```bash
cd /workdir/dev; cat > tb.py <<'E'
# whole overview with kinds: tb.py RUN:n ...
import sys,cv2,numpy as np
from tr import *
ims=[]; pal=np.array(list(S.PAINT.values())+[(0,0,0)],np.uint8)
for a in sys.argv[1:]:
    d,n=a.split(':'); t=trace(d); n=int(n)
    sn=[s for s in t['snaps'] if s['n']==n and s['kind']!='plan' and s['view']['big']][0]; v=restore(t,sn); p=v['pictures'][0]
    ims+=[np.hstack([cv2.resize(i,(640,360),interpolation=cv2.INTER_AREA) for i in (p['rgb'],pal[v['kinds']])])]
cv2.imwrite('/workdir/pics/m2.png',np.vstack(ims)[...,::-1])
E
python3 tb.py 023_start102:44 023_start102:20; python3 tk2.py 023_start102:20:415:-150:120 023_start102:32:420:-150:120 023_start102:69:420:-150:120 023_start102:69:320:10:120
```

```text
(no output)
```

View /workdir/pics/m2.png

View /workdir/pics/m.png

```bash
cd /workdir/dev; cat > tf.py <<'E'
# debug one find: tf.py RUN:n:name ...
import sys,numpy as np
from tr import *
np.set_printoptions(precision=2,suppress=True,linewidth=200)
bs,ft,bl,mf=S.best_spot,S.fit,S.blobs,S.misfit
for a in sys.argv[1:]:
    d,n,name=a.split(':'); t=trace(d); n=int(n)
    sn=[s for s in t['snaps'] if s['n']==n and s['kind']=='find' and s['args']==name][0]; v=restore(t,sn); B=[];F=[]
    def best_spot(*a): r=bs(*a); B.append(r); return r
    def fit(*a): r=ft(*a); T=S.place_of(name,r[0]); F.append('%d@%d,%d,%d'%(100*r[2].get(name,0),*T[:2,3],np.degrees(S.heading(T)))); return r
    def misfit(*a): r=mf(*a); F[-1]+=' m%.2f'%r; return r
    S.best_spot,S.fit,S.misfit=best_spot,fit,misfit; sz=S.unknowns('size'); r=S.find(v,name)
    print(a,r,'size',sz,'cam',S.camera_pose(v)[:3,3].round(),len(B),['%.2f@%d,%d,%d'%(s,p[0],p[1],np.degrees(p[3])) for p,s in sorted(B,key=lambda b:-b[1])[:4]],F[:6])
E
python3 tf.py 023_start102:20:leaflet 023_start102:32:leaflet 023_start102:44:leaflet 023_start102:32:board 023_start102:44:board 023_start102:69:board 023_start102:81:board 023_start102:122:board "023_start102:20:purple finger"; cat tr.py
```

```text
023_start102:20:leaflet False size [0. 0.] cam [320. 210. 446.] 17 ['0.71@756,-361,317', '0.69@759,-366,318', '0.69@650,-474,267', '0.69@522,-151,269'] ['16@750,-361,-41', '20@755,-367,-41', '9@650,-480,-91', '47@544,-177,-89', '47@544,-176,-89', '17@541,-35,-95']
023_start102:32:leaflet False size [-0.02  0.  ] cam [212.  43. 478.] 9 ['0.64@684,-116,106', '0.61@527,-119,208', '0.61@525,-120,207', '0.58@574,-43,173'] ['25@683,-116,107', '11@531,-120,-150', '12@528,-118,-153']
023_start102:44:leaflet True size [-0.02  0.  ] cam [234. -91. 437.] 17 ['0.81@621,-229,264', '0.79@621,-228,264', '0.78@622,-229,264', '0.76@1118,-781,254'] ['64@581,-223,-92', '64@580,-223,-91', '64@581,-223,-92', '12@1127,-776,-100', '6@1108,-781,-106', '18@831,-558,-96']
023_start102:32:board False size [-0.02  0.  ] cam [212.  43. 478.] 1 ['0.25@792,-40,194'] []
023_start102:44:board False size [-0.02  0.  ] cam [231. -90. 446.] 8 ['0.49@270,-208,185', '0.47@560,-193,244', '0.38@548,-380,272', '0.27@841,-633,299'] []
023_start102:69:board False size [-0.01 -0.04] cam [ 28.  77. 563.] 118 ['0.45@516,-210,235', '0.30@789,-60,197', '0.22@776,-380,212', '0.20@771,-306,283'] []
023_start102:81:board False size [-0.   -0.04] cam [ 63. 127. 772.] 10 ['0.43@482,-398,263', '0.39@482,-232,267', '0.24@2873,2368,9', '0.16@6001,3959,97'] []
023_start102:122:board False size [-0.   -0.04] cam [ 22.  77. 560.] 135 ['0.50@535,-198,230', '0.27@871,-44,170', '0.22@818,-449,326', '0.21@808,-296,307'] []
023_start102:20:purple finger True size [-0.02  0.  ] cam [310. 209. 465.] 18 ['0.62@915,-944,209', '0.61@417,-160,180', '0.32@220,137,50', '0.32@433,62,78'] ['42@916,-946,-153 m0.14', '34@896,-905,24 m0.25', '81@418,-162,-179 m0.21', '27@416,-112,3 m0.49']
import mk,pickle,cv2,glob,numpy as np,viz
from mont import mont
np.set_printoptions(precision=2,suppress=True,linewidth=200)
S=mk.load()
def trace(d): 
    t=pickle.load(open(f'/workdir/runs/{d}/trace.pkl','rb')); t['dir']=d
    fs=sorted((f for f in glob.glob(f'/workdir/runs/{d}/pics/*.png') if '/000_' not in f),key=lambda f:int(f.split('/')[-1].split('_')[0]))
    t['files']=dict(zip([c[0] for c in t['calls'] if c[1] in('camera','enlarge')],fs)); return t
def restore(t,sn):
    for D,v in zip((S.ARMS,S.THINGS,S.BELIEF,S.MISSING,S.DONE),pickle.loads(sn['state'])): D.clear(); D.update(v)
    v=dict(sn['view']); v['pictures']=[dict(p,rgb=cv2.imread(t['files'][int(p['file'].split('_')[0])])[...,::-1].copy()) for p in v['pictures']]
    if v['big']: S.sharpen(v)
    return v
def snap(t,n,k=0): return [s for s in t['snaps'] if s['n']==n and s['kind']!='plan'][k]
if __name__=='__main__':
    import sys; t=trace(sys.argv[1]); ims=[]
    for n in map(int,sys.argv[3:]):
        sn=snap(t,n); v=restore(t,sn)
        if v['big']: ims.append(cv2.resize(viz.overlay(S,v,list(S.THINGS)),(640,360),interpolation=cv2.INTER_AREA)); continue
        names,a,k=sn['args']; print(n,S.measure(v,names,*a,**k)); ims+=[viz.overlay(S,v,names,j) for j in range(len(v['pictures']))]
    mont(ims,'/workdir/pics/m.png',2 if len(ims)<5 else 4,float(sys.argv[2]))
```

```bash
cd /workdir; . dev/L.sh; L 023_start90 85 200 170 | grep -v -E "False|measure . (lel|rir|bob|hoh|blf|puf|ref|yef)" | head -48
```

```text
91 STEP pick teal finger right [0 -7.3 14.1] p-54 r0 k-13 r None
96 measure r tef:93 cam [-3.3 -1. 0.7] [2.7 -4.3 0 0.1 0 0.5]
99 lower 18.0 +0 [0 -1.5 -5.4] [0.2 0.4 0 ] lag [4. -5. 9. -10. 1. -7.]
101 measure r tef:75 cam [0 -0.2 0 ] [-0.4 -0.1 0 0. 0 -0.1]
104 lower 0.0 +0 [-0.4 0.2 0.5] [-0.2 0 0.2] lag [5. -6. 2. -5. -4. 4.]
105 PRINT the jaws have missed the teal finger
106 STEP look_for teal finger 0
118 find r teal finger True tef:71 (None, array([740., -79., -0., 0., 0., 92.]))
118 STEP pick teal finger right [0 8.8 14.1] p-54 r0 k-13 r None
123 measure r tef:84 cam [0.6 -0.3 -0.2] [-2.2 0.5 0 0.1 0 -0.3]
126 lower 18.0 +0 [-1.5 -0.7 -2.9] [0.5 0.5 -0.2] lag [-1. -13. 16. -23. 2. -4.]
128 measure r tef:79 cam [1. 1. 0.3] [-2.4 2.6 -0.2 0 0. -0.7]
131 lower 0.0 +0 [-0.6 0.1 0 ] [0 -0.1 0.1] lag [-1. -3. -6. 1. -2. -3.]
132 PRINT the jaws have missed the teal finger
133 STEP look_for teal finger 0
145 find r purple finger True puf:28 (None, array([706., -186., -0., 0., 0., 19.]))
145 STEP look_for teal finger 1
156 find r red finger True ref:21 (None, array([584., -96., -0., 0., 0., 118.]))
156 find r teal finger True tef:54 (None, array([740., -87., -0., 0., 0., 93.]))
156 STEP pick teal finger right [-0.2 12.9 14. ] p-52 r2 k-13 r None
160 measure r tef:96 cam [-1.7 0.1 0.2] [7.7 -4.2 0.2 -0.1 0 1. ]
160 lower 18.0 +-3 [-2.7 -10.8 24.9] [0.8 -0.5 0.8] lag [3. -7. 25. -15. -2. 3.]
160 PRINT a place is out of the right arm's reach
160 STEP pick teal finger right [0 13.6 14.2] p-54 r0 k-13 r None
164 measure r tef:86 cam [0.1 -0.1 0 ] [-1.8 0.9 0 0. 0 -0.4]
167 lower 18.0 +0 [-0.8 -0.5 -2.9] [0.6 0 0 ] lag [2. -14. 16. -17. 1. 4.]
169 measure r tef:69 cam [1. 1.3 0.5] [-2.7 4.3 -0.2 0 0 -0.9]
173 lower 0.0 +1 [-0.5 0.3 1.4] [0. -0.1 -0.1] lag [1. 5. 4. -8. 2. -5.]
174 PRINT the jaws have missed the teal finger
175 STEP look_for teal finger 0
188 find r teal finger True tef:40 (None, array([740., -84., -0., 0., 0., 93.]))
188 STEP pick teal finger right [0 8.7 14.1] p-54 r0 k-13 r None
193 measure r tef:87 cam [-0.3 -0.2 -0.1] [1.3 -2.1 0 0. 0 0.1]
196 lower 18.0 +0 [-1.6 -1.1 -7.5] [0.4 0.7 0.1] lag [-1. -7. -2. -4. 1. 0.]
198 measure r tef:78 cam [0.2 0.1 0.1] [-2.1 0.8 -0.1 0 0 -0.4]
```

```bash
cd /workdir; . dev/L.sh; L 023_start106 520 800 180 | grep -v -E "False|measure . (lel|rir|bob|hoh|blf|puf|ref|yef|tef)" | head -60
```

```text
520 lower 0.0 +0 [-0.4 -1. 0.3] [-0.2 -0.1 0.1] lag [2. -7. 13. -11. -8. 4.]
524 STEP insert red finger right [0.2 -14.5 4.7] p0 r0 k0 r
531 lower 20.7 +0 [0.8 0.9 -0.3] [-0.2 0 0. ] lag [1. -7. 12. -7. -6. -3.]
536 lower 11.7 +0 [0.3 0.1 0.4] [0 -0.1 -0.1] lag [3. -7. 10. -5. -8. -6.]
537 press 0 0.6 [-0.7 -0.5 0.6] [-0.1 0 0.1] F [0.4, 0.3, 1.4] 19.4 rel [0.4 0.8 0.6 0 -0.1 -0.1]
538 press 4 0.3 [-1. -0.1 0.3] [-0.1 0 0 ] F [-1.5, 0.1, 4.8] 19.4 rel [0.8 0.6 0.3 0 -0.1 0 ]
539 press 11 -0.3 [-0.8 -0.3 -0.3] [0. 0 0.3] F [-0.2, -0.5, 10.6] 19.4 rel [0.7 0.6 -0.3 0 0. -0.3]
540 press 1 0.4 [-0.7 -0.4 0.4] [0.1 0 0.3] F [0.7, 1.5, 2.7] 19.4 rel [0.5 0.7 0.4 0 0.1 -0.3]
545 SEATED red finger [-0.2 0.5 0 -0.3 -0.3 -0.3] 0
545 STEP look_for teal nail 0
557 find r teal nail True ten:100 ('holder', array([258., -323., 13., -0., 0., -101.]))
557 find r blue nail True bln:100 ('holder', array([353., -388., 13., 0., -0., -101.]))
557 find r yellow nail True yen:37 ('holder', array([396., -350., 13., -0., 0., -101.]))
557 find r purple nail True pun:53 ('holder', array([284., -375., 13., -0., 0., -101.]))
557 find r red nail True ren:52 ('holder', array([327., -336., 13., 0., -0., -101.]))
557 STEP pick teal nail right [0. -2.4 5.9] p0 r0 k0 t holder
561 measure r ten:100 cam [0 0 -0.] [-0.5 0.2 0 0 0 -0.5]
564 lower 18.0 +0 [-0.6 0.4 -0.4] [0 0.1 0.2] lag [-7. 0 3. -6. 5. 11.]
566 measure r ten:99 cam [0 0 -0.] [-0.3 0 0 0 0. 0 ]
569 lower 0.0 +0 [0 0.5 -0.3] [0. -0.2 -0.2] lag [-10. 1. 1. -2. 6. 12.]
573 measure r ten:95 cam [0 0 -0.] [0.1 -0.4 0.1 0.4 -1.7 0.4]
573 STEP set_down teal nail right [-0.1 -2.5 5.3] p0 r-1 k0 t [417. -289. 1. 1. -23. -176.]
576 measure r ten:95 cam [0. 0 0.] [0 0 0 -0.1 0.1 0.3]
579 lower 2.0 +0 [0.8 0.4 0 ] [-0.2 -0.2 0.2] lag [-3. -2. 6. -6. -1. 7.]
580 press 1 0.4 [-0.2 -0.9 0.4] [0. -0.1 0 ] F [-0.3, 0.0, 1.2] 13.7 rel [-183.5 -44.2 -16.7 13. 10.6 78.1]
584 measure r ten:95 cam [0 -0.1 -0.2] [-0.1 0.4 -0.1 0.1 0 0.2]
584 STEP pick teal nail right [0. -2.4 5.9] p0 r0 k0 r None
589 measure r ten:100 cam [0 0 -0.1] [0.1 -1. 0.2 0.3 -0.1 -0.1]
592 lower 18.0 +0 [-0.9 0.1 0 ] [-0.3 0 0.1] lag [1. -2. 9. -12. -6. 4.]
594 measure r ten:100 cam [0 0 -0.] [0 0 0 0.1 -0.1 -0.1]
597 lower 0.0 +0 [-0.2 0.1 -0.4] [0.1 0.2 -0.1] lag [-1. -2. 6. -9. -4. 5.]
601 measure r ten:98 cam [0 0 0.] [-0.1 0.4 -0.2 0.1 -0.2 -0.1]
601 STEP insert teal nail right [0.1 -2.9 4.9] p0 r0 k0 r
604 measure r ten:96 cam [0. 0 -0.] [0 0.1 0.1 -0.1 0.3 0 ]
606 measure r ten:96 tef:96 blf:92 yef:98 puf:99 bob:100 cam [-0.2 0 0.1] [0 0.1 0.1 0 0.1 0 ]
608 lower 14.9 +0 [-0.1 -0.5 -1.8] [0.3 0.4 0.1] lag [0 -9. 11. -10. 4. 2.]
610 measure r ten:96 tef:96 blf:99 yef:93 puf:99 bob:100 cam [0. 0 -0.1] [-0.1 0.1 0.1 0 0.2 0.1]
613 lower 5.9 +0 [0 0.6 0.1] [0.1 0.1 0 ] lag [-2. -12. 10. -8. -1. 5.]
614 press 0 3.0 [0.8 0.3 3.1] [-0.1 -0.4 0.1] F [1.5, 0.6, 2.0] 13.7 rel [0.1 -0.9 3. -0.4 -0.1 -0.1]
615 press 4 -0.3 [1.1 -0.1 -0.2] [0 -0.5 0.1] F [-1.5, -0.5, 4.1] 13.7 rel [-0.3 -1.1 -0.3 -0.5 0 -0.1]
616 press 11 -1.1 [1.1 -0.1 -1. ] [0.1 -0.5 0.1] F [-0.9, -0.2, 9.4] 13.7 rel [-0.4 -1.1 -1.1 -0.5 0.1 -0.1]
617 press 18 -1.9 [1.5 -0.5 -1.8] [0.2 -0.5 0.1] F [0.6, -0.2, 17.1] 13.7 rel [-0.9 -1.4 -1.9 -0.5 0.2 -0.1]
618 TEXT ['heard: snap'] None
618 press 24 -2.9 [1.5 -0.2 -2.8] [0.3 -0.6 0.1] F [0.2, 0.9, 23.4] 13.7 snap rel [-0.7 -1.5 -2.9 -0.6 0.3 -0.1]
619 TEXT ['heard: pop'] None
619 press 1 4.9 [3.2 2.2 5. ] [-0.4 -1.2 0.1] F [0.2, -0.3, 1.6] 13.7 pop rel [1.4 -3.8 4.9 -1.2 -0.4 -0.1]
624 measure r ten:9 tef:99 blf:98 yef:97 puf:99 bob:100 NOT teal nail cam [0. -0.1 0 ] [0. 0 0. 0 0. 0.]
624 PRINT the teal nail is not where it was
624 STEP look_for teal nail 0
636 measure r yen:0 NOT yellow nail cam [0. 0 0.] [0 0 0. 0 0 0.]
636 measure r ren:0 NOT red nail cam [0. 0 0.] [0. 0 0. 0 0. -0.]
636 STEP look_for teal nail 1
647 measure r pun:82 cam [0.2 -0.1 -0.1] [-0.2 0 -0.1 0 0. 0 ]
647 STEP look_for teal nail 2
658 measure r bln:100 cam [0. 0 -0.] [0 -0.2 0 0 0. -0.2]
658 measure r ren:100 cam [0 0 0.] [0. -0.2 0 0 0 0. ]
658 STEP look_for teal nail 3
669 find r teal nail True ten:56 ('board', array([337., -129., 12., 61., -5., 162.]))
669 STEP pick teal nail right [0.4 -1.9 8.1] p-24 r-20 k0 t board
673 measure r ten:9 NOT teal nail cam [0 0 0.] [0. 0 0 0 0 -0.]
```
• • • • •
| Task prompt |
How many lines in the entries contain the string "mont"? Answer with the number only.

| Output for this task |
2